Un concept essentiel connexe est la capacité à écouter pour pouvoir réellement recueillir les suggestions et les commentaires provenant des personnes d’échelons inférieurs à celui de dirigeant. Cela favorise un environnement où les employés sont à l’aise de parler lorsqu’ils voient des choses qui selon eux vont à l’encontre des valeurs de l’entreprise. En effet, les organisations devraient favoriser une culture qui considère la dénonciation comme un devoir et une responsabilité lorsque des actes répréhensibles ou des comportements contraires à l’éthique sont constatés.

Favoriser la sécurité

Un programme de dénonciation efficace devrait être pérenne.
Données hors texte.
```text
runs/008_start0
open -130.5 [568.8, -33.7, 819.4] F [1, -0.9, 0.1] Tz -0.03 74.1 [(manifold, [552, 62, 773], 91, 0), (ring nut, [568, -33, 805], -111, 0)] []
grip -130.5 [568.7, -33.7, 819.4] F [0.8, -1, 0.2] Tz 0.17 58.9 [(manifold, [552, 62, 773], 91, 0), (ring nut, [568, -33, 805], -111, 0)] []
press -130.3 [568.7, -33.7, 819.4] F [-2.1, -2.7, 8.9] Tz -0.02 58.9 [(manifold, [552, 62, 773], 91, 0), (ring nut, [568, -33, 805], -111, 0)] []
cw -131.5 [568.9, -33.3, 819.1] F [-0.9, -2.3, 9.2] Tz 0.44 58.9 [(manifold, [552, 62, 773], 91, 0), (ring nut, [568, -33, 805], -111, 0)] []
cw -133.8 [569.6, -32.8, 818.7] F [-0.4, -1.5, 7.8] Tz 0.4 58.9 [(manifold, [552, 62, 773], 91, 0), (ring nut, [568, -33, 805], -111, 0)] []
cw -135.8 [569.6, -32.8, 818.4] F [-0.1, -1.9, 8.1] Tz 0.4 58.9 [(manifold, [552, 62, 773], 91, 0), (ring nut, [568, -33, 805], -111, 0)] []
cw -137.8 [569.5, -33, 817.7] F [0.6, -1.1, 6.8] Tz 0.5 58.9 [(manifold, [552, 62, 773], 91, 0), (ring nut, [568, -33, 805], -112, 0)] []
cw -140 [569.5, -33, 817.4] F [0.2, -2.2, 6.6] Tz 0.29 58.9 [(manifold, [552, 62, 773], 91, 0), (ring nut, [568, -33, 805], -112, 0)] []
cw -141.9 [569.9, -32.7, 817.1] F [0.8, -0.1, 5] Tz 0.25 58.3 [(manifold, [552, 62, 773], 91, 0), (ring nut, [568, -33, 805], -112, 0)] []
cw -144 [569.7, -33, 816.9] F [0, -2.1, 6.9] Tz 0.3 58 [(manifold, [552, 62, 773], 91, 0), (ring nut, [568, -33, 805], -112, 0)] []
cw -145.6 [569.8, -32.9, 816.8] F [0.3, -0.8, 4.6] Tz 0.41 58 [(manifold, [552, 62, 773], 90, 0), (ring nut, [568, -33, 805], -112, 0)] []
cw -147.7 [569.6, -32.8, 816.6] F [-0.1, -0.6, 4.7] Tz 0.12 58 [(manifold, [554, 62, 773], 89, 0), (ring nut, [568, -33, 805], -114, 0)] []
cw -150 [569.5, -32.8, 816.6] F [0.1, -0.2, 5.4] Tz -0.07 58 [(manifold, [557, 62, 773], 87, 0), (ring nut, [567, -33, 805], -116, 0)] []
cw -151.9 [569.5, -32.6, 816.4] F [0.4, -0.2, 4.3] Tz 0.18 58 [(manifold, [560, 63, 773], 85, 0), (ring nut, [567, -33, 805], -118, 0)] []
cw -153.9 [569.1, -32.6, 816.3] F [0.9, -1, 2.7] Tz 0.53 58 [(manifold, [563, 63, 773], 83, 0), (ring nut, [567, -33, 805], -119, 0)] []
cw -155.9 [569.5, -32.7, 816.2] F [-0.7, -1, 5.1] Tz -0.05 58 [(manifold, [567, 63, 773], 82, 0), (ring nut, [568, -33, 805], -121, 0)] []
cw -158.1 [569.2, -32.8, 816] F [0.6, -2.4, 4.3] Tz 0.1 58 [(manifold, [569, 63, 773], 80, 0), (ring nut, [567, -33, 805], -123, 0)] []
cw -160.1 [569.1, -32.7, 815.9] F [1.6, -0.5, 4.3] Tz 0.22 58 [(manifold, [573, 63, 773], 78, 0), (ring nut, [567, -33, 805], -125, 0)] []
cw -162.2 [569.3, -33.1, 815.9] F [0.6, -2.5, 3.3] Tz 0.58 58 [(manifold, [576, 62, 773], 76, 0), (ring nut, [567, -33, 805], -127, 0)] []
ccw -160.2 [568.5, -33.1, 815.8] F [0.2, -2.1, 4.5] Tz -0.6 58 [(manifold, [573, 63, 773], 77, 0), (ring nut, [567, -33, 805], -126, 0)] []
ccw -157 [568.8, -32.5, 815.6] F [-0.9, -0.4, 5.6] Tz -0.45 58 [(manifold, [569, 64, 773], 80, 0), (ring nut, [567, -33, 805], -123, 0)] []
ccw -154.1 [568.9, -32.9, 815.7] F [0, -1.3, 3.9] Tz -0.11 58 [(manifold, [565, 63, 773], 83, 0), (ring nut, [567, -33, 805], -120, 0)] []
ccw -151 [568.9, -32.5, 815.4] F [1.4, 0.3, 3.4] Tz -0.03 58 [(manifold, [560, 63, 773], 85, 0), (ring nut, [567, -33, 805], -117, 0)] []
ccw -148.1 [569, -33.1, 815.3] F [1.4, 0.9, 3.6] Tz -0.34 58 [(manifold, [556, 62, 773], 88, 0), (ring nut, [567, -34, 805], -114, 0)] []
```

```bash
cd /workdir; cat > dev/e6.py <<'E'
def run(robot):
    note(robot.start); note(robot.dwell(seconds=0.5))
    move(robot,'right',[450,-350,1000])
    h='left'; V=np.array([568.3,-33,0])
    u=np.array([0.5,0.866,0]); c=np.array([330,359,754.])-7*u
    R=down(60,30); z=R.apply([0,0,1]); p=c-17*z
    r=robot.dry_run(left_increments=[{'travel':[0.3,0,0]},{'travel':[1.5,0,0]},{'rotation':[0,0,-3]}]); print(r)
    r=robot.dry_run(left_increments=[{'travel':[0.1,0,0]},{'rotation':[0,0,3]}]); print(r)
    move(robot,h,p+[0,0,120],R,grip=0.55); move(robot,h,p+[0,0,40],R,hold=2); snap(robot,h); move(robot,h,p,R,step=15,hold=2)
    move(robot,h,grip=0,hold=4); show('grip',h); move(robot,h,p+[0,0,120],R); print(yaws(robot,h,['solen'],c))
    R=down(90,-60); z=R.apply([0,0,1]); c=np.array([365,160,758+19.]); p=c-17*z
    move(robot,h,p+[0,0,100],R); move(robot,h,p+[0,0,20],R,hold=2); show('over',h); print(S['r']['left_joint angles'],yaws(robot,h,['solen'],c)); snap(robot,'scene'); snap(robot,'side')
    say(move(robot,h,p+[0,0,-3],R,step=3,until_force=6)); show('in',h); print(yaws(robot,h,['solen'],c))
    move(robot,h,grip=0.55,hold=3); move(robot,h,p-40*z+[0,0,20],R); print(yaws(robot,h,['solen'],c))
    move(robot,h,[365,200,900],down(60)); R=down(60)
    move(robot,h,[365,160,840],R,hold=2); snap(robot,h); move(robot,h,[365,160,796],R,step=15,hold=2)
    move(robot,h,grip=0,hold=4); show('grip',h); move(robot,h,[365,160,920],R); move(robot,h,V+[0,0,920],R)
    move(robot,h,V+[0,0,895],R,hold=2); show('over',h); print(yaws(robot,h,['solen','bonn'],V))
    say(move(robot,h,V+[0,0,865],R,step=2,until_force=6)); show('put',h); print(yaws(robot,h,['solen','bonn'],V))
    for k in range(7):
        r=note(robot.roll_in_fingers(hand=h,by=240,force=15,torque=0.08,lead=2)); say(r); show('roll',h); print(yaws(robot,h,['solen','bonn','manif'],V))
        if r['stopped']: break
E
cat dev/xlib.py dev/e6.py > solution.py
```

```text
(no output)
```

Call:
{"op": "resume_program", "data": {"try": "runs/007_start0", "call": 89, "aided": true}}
Les employés qui auront utilisé le programme et dont l’expérience sera positive deviendront des ambassadeurs du programme pour ceux qui voudront l’utiliser par la suite.

Une approche courante de traitement des plaintes est la mise en place d’un service d’assistance téléphonique au moyen duquel les employés peuvent porter plainte. C’est un bon point de départ, mais ce n’est qu’un début. Il faut également prendre en considération qui examine les informations. Un comité impartial doit être mis sur pied, dont les membres possèdent l’expertise pour comprendre les exigences légales et morales ainsi que la gravité des faits pour faire des recommandations qui seront prises au sérieux. Il pourrait s’agir de partenaires externes, selon le secteur dans lequel l’entreprise exerce ses activités.

La communication tout au long du processus est souvent un facteur qui peut compliquer la situation. Pour qu’une enquête sur les faits demeure « impartiale », bon nombre de processus doivent demeurer confidentiels. Bien que le maintien de la confidentialité des renseignements sur l’accusé et le dénonciateur soit important, tout processus de dénonciation doit comporter une procédure standard selon laquelle on doit faire rapport au plaignant initial. Un dénonciateur devrait savoir idéalement avant même d’avoir porté plainte ou lorsqu’il le fait, quand et comment il sera informé de l’issue de sa plainte.

Les dénonciateurs ont en général les deux mêmes craintes lorsqu’ils déposent une plainte : que leur plainte soit ignorée ou qu’ils doivent assumer les conséquences ou subir des représailles en raison de leur plainte. C’est ce que démontre le rapport mondial d’EY sur l’intégrité de 2020 (EY Global Integrity Report), qui révèle que 53 % des répondants qui avaient signalé une situation ont subi des pressions les incitant à se taire. Toutefois, la proportion des répondants ayant mentionné avoir subi des pressions n’est pas uniforme, elle atteint 83 % au Japon et 38 % au Mexique. Le contexte et les coutumes du territoire, comme toujours, sont des facteurs importants.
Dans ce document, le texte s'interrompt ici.